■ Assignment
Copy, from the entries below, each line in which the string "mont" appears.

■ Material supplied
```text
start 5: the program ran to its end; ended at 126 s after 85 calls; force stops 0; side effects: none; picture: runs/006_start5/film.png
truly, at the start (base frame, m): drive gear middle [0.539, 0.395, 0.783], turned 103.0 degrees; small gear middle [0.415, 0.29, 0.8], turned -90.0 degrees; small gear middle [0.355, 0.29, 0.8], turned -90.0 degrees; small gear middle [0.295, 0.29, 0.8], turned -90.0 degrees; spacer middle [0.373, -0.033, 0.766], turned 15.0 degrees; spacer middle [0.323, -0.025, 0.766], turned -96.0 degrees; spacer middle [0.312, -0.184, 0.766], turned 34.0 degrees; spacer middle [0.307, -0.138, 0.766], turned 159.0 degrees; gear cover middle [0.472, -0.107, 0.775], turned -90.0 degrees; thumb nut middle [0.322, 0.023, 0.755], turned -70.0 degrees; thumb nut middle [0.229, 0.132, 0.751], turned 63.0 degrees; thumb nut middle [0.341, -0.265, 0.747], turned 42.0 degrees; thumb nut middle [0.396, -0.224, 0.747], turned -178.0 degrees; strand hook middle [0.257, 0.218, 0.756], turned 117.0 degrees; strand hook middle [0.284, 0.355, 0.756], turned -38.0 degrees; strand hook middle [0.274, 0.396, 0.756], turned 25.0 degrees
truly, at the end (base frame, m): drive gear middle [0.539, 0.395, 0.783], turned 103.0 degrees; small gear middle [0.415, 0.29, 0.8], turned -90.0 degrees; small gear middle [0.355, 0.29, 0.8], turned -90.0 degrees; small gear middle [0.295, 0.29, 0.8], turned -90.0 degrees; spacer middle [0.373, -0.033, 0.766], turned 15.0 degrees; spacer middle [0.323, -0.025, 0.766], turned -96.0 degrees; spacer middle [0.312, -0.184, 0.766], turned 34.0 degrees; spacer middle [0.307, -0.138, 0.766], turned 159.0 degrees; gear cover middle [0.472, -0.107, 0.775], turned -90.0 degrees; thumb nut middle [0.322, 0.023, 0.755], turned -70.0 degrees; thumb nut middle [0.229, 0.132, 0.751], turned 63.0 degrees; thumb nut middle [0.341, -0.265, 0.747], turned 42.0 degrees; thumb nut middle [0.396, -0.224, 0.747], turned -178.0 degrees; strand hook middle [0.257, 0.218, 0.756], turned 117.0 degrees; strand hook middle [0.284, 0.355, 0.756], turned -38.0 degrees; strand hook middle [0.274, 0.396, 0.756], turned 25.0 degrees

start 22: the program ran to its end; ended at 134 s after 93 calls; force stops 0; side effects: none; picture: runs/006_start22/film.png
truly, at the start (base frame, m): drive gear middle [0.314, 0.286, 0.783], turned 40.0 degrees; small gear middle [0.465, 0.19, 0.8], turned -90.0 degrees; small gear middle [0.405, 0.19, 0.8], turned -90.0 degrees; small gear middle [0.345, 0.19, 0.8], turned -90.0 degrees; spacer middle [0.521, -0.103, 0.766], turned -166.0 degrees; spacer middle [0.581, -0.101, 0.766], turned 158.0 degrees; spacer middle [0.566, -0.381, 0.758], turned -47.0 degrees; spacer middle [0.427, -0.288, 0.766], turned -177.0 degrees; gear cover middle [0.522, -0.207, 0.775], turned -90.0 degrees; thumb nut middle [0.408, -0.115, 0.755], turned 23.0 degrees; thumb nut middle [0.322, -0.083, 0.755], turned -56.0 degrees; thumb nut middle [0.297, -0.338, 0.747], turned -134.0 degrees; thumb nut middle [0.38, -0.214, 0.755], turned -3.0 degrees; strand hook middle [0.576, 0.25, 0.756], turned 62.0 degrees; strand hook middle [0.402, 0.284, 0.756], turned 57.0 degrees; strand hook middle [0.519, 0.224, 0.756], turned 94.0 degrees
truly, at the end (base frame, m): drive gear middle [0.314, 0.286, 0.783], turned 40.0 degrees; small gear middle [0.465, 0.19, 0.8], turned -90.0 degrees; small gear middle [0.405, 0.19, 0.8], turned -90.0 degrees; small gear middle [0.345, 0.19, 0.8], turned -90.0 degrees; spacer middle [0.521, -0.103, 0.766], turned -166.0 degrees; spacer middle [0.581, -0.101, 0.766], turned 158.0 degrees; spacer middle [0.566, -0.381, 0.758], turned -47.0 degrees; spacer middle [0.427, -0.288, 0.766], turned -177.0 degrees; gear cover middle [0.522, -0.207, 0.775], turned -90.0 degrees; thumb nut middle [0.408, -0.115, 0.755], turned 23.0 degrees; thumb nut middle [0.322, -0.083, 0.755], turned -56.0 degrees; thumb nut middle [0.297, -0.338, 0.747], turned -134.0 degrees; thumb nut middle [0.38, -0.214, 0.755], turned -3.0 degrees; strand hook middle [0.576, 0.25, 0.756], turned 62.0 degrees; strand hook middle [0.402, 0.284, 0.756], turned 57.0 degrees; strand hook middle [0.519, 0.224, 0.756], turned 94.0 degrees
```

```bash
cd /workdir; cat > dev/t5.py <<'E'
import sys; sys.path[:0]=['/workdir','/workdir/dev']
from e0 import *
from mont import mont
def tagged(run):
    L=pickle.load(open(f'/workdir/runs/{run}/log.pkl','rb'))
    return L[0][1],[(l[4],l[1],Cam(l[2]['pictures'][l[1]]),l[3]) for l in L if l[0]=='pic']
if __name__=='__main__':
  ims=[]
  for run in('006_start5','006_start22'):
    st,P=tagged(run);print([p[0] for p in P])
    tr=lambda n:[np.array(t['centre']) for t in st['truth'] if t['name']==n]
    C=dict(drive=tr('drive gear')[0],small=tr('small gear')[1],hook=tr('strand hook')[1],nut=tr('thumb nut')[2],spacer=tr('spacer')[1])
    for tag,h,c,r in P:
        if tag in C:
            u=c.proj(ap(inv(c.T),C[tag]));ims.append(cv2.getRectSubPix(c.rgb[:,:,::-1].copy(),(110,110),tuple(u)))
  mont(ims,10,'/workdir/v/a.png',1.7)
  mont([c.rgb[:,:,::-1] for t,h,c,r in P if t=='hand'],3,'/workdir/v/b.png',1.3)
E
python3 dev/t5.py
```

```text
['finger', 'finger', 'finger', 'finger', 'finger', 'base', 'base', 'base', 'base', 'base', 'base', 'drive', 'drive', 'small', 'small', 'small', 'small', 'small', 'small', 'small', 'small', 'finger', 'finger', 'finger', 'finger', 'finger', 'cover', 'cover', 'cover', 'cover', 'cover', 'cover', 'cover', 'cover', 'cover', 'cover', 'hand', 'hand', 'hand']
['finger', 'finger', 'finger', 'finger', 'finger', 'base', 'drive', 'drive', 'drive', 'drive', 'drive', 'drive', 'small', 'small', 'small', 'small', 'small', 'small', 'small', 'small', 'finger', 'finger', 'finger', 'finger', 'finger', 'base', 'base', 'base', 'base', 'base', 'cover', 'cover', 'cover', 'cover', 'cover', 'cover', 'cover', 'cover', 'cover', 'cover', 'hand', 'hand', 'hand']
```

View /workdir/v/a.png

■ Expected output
from mont import mont
  mont(ims,10,'/workdir/v/a.png',1.7)
  mont([c.rgb[:,:,::-1] for t,h,c,r in P if t=='hand'],3,'/workdir/v/b.png',1.3)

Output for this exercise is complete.